For now, there is one option available to the millions who might face OA: prevention. Studies point to the role of physical activity, and strength building in particular, in warding off arthritis. “Muscle weakness often precedes the development of arthritis,” Dr. Ogilvie-Harris notes. Part of the landmark U.S. Framingham Heart Study looked at arthritis of the knee and found
that patients with strong quadricep muscles were far less likely to get arthritis. Starting exercise at any age, he says, can significantly improve joint health. Stopping it can trigger a decline.

Miller started weightlifting at age 40. When she stops, the effects are immediate: “When I train hard, my back is completely discomfort free,” she says. “Right now, because I can’t lift, it’s worse.

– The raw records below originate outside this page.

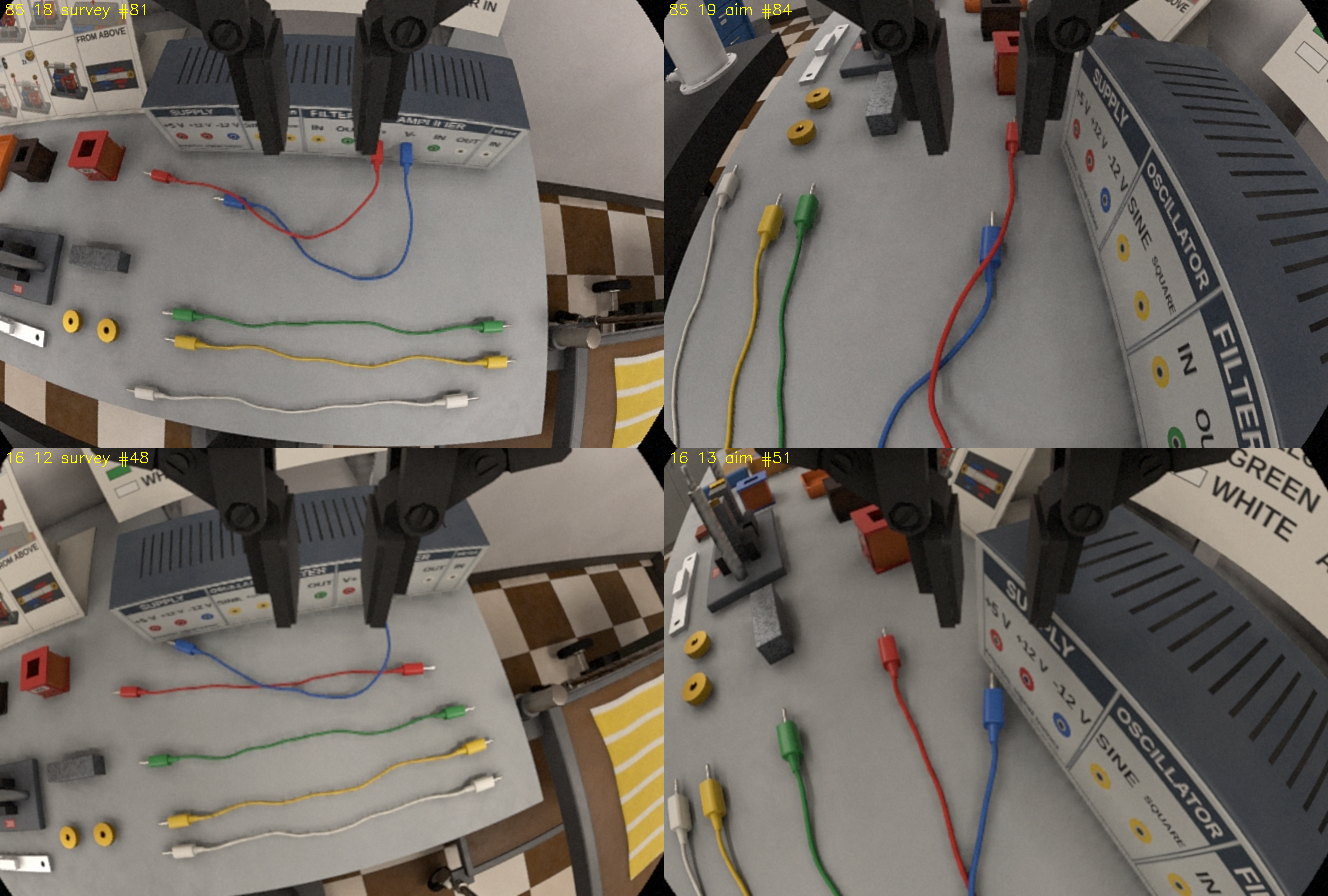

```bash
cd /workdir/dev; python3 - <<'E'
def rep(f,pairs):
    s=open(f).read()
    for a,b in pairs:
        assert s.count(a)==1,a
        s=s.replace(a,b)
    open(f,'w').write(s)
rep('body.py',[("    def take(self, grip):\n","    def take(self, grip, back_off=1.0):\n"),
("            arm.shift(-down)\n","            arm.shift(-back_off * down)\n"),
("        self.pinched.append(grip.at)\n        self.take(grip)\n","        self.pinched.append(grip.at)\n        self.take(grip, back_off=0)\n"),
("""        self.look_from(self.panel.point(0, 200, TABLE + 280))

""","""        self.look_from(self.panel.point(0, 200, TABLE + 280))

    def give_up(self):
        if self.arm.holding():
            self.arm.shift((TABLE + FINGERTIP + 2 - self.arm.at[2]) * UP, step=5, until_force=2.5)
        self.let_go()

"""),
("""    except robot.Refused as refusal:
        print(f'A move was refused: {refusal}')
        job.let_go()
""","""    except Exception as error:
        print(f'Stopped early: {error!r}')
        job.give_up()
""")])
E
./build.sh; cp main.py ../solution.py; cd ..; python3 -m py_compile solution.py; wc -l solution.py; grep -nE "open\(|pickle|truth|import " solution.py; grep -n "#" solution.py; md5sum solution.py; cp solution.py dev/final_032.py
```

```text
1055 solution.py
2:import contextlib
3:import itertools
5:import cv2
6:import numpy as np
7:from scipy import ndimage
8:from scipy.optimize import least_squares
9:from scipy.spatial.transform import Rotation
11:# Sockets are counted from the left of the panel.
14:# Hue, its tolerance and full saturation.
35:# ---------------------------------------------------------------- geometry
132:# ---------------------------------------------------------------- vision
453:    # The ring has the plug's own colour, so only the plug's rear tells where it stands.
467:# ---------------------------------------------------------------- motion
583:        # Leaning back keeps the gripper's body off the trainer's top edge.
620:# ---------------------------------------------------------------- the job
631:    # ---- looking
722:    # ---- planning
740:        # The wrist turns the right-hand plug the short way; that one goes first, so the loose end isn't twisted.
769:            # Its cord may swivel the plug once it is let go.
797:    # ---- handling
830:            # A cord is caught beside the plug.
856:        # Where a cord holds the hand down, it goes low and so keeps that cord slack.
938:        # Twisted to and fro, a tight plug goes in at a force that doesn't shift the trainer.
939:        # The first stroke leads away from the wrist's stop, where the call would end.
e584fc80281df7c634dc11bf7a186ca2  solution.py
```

But I have never considered giving it up.” She won’t compete again this year, but in January, she and her husband will go to Brazil in search of sun and hard training.

Next June, she wants to compete in the Pan American Games. After that, a year of travel: Spain, Morocco, Egypt, Turkey and India. At age 70, she plans to compete in the World Masters Weightlifting Championships in Japan, where she’ll be among the youngest in her age category and where, she says, “I just might win.”